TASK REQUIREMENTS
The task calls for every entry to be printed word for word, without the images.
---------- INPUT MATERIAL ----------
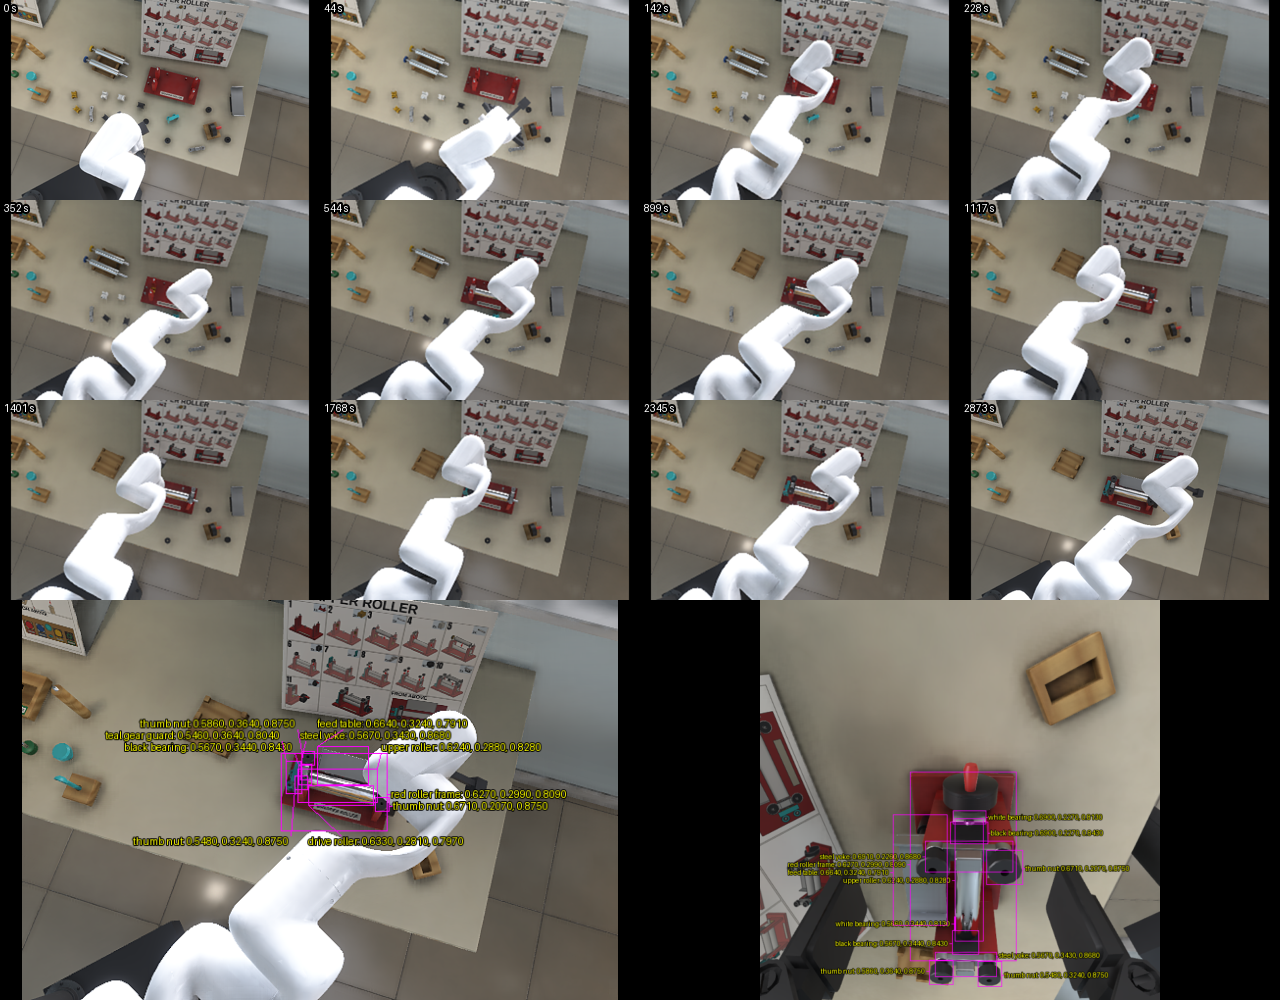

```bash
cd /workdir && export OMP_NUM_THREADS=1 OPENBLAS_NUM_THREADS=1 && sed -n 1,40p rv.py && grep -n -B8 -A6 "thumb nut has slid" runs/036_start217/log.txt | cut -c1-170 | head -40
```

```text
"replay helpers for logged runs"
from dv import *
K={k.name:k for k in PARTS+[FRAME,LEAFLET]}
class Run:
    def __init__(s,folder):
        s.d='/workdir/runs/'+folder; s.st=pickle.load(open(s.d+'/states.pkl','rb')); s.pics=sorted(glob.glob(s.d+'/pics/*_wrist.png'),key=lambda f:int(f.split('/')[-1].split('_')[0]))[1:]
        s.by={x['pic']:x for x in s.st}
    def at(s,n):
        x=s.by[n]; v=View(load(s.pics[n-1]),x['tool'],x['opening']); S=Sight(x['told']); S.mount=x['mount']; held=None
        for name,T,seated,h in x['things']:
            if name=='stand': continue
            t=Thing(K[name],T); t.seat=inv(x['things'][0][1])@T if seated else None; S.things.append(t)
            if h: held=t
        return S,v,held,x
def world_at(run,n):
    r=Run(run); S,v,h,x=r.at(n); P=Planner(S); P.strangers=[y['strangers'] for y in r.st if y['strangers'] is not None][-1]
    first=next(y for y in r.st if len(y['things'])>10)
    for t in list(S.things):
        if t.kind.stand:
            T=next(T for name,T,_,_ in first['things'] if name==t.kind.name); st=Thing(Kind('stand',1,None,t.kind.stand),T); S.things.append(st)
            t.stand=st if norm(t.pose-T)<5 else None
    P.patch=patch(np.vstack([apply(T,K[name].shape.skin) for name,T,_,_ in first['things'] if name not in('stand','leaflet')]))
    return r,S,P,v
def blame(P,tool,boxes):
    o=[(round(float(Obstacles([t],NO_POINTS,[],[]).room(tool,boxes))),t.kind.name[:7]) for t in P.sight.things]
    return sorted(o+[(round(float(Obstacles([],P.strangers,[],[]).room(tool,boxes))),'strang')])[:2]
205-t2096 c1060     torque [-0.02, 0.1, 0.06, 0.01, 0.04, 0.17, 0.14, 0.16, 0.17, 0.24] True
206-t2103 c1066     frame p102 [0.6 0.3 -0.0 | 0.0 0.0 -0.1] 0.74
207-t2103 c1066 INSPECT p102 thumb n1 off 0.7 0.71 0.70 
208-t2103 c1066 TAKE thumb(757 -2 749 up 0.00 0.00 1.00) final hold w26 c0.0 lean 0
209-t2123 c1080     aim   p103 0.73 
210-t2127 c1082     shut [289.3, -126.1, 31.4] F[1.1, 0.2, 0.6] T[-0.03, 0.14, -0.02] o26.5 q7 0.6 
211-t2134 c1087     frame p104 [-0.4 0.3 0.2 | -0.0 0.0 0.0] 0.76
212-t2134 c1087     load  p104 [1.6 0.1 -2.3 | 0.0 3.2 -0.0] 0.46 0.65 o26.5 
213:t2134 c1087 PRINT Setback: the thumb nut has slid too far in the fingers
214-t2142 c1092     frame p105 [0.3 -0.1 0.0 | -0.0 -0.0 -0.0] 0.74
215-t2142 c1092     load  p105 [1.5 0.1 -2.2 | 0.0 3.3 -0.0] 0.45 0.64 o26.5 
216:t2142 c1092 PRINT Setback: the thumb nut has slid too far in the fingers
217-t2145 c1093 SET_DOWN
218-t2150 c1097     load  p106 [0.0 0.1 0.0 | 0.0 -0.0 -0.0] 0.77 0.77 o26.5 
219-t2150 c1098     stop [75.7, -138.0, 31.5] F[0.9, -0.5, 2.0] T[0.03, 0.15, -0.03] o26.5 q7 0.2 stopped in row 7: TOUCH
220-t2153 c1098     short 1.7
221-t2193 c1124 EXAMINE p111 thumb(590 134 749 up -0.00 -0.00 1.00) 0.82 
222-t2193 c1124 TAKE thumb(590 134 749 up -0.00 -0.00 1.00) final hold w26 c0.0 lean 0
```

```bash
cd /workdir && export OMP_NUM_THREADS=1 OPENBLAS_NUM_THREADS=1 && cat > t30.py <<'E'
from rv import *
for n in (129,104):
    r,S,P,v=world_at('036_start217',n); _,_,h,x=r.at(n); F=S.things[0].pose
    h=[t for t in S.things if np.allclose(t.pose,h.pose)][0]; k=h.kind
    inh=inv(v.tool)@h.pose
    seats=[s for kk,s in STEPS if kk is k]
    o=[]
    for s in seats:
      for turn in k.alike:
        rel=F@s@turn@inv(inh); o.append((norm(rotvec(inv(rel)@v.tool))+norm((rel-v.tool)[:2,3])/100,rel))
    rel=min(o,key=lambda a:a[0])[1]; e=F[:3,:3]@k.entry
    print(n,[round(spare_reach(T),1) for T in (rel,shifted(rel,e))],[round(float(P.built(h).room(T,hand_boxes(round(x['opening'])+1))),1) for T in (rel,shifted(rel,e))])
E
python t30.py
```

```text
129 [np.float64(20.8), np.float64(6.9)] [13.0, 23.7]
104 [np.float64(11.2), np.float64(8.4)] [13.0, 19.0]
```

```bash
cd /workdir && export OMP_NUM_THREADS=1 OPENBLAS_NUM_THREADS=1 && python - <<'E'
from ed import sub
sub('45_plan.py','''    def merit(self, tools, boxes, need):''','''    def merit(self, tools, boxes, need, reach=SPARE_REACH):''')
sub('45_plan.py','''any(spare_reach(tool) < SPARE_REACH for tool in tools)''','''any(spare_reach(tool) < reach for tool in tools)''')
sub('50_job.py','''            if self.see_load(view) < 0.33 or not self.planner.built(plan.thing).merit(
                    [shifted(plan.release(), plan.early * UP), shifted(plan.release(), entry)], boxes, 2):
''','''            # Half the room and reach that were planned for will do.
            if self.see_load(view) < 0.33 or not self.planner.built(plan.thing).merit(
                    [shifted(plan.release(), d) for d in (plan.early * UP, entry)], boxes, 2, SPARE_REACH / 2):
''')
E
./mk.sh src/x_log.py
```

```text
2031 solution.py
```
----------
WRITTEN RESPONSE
```bash
cd /workdir && export OMP_NUM_THREADS=1 OPENBLAS_NUM_THREADS=1 && sed -n 1,40p rv.py && grep -n -B8 -A6 "thumb nut has slid" runs/036_start217/log.txt | cut -c1-170 | head -40
```

```text
"replay helpers for logged runs"
from dv import *
K={k.name:k for k in PARTS+[FRAME,LEAFLET]}
class Run:
    def __init__(s,folder):
        s.d='/workdir/runs/'+folder; s.st=pickle.load(open(s.d+'/states.pkl','rb')); s.pics=sorted(glob.glob(s.d+'/pics/*_wrist.png'),key=lambda f:int(f.split('/')[-1].split('_')[0]))[1:]
        s.by={x['pic']:x for x in s.st}
    def at(s,n):
        x=s.by[n]; v=View(load(s.pics[n-1]),x['tool'],x['opening']); S=Sight(x['told']); S.mount=x['mount']; held=None
        for name,T,seated,h in x['things']:
            if name=='stand': continue
            t=Thing(K[name],T); t.seat=inv(x['things'][0][1])@T if seated else None; S.things.append(t)
            if h: held=t
        return S,v,held,x
def world_at(run,n):
    r=Run(run); S,v,h,x=r.at(n); P=Planner(S); P.strangers=[y['strangers'] for y in r.st if y['strangers'] is not None][-1]
    first=next(y for y in r.st if len(y['things'])>10)
    for t in list(S.things):
        if t.kind.stand:
            T=next(T for name,T,_,_ in first['things'] if name==t.kind.name); st=Thing(Kind('stand',1,None,t.kind.stand),T); S.things.append(st)
            t.stand=st if norm(t.pose-T)<5 else None
    P.patch=patch(np.vstack([apply(T,K[name].shape.skin) for name,T,_,_ in first['things'] if name not in('stand','leaflet')]))
    return r,S,P,v
def blame(P,tool,boxes):
    o=[(round(float(Obstacles([t],NO_POINTS,[],[]).room(tool,boxes))),t.kind.name[:7]) for t in P.sight.things]
    return sorted(o+[(round(float(Obstacles([],P.strangers,[],[]).room(tool,boxes))),'strang')])[:2]
205-t2096 c1060     torque [-0.02, 0.1, 0.06, 0.01, 0.04, 0.17, 0.14, 0.16, 0.17, 0.24] True
206-t2103 c1066     frame p102 [0.6 0.3 -0.0 | 0.0 0.0 -0.1] 0.74
207-t2103 c1066 INSPECT p102 thumb n1 off 0.7 0.71 0.70 
208-t2103 c1066 TAKE thumb(757 -2 749 up 0.00 0.00 1.00) final hold w26 c0.0 lean 0
209-t2123 c1080     aim   p103 0.73 
210-t2127 c1082     shut [289.3, -126.1, 31.4] F[1.1, 0.2, 0.6] T[-0.03, 0.14, -0.02] o26.5 q7 0.6 
211-t2134 c1087     frame p104 [-0.4 0.3 0.2 | -0.0 0.0 0.0] 0.76
212-t2134 c1087     load  p104 [1.6 0.1 -2.3 | 0.0 3.2 -0.0] 0.46 0.65 o26.5 
213:t2134 c1087 PRINT Setback: the thumb nut has slid too far in the fingers
214-t2142 c1092     frame p105 [0.3 -0.1 0.0 | -0.0 -0.0 -0.0] 0.74
215-t2142 c1092     load  p105 [1.5 0.1 -2.2 | 0.0 3.3 -0.0] 0.45 0.64 o26.5 
216:t2142 c1092 PRINT Setback: the thumb nut has slid too far in the fingers
217-t2145 c1093 SET_DOWN
218-t2150 c1097     load  p106 [0.0 0.1 0.0 | 0.0 -0.0 -0.0] 0.77 0.77 o26.5 
219-t2150 c1098     stop [75.7, -138.0, 31.5] F[0.9, -0.5, 2.0] T[0.03, 0.15, -0.03] o26.5 q7 0.2 stopped in row 7: TOUCH
220-t2153 c1098     short 1.7
221-t2193 c1124 EXAMINE p111 thumb(590 134 749 up -0.00 -0.00 1.00) 0.82 
222-t2193 c1124 TAKE thumb(590 134 749 up -0.00 -0.00 1.00) final hold w26 c0.0 lean 0
```

```bash
cd /workdir && export OMP_NUM_THREADS=1 OPENBLAS_NUM_THREADS=1 && cat > t30.py <<'E'
from rv import *
for n in (129,104):
    r,S,P,v=world_at('036_start217',n); _,_,h,x=r.at(n); F=S.things[0].pose
    h=[t for t in S.things if np.allclose(t.pose,h.pose)][0]; k=h.kind
    inh=inv(v.tool)@h.pose
    seats=[s for kk,s in STEPS if kk is k]
    o=[]
    for s in seats:
      for turn in k.alike:
        rel=F@s@turn@inv(inh); o.append((norm(rotvec(inv(rel)@v.tool))+norm((rel-v.tool)[:2,3])/100,rel))
    rel=min(o,key=lambda a:a[0])[1]; e=F[:3,:3]@k.entry
    print(n,[round(spare_reach(T),1) for T in (rel,shifted(rel,e))],[round(float(P.built(h).room(T,hand_boxes(round(x['opening'])+1))),1) for T in (rel,shifted(rel,e))])
E
python t30.py
```

```text
129 [np.float64(20.8), np.float64(6.9)] [13.0, 23.7]
104 [np.float64(11.2), np.float64(8.4)] [13.0, 19.0]
```

```bash
cd /workdir && export OMP_NUM_THREADS=1 OPENBLAS_NUM_THREADS=1 && python - <<'E'
from ed import sub
sub('45_plan.py','''    def merit(self, tools, boxes, need):''','''    def merit(self, tools, boxes, need, reach=SPARE_REACH):''')
sub('45_plan.py','''any(spare_reach(tool) < SPARE_REACH for tool in tools)''','''any(spare_reach(tool) < reach for tool in tools)''')
sub('50_job.py','''            if self.see_load(view) < 0.33 or not self.planner.built(plan.thing).merit(
                    [shifted(plan.release(), plan.early * UP), shifted(plan.release(), entry)], boxes, 2):
''','''            # Half the room and reach that were planned for will do.
            if self.see_load(view) < 0.33 or not self.planner.built(plan.thing).merit(
                    [shifted(plan.release(), d) for d in (plan.early * UP, entry)], boxes, 2, SPARE_REACH / 2):
''')
E
./mk.sh src/x_log.py
```

```text
2031 solution.py
```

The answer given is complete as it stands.